3. Notice how you make others feel
A key part of leadership is how you communicate ideas, plans and emotions with others. Whether or not you have a team reporting to you, work requires that we consistently negotiate with others to make bigger things happen than we could do on our own. It’s not enough to have the best ideas in the room if you can’t convey them in a way that gets others on board. Emotional intelligence does matter and the first step is regularly taking stock of how you impact others. Do others agree to help you even though it adds to their long to-do list? Do you get quick responses to your emails and Slacks? When you speak in meetings do you see nods and interest or crossed arms and inattention? One of the biggest signs that your leadership intelligence needs attention is when you struggle to enroll others in your vision and plans, big and small. So start looking around you during your work day and noting, how are others responding to you at work and is that working for you?
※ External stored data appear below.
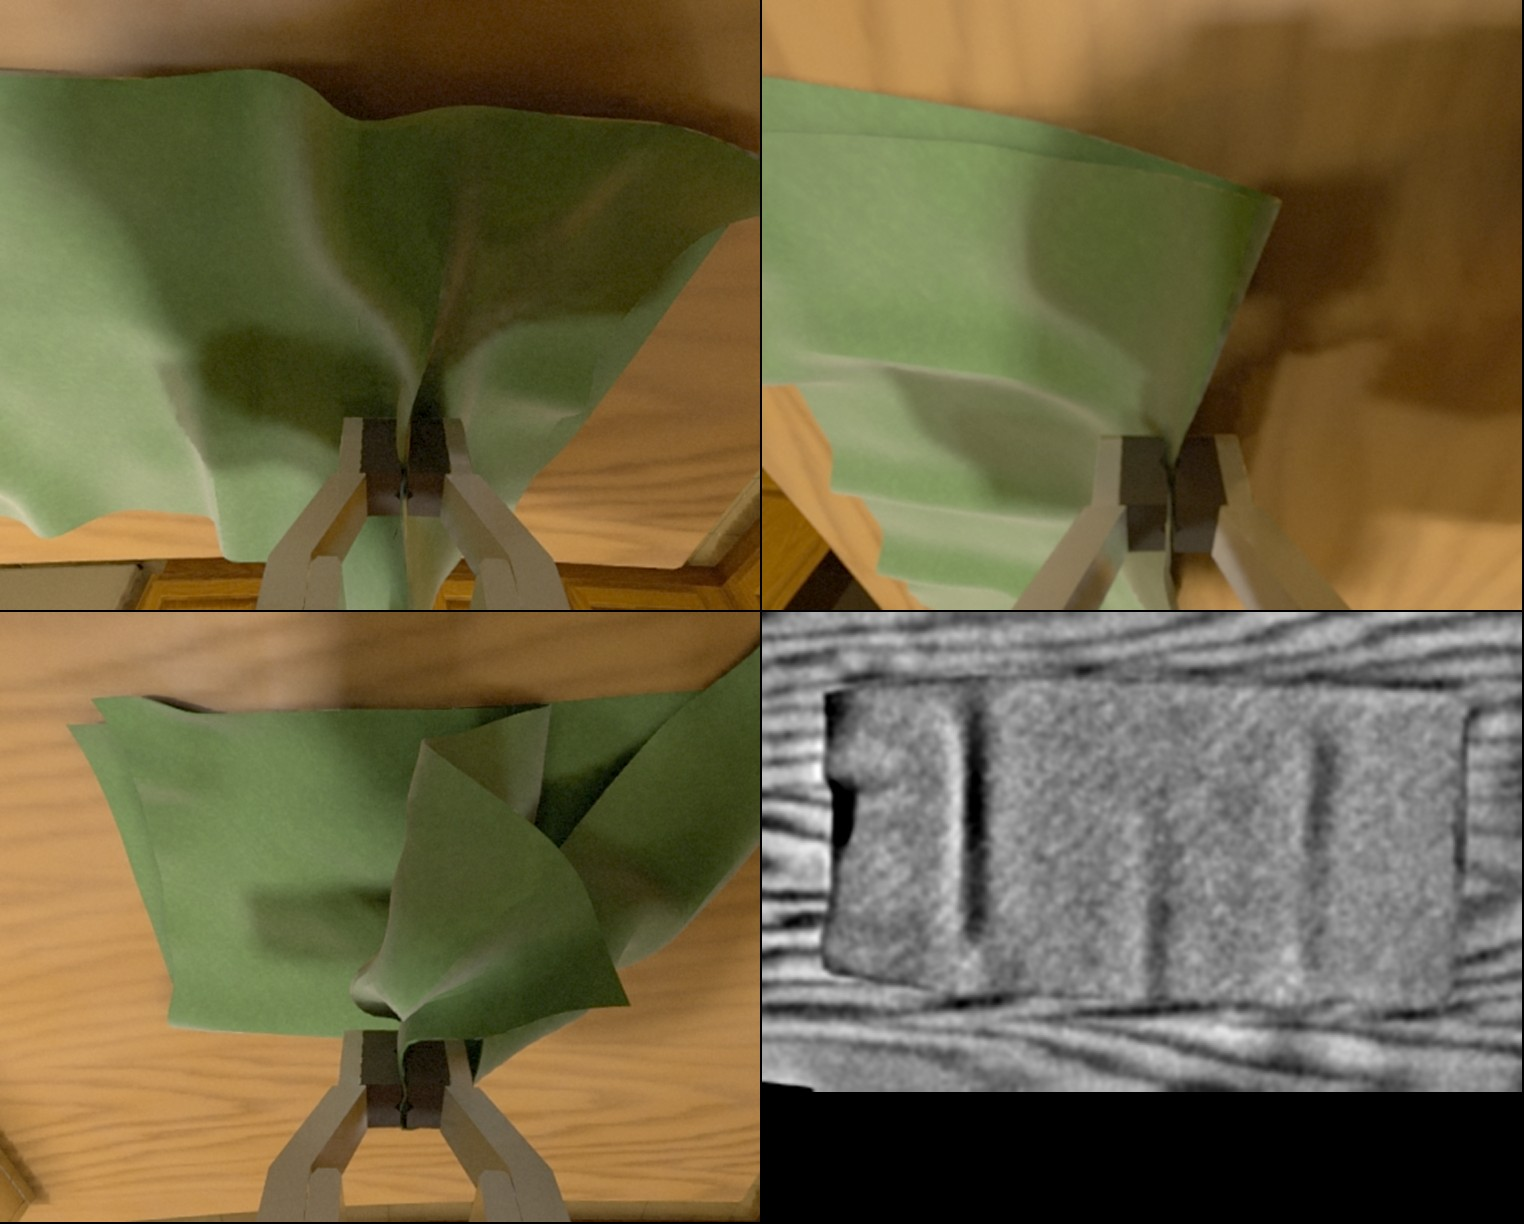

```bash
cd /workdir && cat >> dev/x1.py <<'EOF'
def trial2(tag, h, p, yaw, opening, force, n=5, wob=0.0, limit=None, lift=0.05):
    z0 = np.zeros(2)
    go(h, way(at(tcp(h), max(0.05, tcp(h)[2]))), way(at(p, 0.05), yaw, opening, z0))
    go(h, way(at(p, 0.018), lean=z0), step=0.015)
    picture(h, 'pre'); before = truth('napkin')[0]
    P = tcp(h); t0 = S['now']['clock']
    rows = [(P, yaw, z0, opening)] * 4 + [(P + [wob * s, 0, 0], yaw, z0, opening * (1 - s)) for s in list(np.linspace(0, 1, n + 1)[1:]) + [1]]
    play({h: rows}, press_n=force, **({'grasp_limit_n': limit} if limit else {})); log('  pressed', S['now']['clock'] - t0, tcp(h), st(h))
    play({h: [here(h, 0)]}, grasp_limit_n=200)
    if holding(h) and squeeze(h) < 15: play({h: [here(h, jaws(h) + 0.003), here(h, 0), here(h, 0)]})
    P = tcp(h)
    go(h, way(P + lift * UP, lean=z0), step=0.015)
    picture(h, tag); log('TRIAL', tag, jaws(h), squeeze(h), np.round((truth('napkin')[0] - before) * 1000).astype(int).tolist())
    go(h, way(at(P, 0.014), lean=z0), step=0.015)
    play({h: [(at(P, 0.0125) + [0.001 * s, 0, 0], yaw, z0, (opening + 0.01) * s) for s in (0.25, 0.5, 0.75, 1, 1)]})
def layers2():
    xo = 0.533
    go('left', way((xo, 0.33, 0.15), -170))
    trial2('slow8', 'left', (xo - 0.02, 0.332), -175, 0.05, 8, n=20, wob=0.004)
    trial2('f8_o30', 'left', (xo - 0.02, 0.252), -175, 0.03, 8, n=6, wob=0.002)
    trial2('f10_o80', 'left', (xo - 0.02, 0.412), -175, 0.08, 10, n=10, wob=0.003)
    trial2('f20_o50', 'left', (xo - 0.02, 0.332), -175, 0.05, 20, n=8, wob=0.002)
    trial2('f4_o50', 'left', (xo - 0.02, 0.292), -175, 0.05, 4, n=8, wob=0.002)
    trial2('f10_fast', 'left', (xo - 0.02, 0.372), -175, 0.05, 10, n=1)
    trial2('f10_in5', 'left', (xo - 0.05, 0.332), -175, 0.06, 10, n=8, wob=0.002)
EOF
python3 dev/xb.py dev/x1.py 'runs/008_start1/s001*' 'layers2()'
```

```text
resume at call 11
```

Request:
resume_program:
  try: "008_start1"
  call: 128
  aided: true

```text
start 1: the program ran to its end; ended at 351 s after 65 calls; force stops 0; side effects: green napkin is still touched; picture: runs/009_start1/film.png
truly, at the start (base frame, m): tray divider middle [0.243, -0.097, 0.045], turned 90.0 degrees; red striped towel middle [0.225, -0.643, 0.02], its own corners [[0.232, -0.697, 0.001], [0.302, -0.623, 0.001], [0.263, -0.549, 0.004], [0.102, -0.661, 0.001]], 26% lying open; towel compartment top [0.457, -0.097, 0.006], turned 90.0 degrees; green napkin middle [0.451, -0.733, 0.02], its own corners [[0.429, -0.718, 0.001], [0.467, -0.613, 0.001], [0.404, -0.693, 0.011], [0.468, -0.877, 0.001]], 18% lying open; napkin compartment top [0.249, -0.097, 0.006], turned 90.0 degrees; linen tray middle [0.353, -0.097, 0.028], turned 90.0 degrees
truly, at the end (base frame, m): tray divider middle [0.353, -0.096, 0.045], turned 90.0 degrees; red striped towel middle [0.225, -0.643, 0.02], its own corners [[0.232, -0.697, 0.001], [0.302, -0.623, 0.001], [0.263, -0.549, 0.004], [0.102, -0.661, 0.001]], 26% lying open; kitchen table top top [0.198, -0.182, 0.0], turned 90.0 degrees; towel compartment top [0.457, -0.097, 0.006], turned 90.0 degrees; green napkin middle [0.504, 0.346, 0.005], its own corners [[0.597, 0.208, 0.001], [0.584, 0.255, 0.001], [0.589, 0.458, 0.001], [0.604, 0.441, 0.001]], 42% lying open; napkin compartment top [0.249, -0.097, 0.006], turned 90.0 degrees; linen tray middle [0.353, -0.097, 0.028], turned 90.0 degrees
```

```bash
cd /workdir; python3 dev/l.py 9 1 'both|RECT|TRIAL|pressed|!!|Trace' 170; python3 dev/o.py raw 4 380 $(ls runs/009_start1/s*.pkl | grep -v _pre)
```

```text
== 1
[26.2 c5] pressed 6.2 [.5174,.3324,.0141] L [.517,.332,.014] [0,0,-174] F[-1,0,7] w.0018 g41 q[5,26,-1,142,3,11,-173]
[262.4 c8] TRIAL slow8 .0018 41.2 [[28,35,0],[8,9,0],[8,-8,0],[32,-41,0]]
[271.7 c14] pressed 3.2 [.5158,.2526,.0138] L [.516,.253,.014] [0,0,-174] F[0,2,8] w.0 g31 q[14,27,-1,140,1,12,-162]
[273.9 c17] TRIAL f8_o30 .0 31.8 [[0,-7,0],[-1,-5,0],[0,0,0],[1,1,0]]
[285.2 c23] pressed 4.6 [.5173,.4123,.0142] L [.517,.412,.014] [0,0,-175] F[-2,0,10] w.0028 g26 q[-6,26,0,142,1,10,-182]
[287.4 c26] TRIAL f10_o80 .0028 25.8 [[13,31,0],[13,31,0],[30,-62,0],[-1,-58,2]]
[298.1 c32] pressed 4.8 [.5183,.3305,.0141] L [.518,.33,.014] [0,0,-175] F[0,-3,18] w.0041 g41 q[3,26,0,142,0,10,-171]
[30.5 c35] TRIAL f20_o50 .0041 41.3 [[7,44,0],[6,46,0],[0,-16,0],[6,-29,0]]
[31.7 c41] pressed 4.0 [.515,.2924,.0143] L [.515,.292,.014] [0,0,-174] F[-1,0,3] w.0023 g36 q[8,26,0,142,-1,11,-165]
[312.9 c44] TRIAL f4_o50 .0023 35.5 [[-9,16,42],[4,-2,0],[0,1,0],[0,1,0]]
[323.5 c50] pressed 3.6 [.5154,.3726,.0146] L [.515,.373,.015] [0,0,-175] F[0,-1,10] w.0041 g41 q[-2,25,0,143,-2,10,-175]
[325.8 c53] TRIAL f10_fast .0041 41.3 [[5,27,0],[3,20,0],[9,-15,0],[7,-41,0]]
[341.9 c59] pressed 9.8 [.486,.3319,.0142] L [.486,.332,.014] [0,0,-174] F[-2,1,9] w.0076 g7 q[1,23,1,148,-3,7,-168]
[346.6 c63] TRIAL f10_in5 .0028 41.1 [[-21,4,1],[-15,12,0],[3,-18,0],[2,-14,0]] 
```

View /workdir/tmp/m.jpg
If not, pay special attention to recommendations 2 and 4.
4. Continue to invest in your network
Your network is your personal gold. Your network can give you feedback when you’re struggling, help you to brainstorm new ideas, and provide a new set of resources you might not know about. I’ve learned so much how to build a great network from Michael Melcher’s new book “The Invisible Network” and one key idea stands out – you should be investing in your network weekly and not just when you’re mobilizing for a job search. Pay it forward and be a resource to others around you first, paying that positive energy forward will create the strong network to support your own growth as well. (And for my eMBA students, that means staying in touch with your cohort – make the time to keep those connections!)
5. Do a yearly self-assessment of your leadership intelligence
For the eMBA program, my students have to do a comprehensive self-assessment, a SWOT-like appraisal of their personal strengths, weaknesses, values and opportunities for growth. They’ll tell you it’s a lot of work – and it is. But revisiting your self- assessment yearly gives you time to reflect, see where you have grown and check that the things you wanted to improve are still relevant for where you are now. Just as a daily reset allows you to show up as your best self during each day, a yearly self-assessment allows you to make sure that your attention and efforts are following your personal values and vision (and not anyone else’s!). To paraphrase the Cheshire cat in Alice in Wonderland, “If you don’t know where you’re going, any road will get you there.” Revisiting your yearly assessment is a great way to ensure that you know at least directionally where you want to go and that you are aligning your efforts towards that compass point.
Here’s a small self-assessment opportunity right here:
As you read my recommendations above, note which ones you are currently doing already. Is there one that spoke to you the loudest? Would you be willing to focus on that one for the next few months?
While I think these five recommendations for growing your leadership intelligence build on and support each other nicely, just start with one. And start small. Even small changes in your leadership intelligence can have outsize results in your workplace (and life) effectiveness.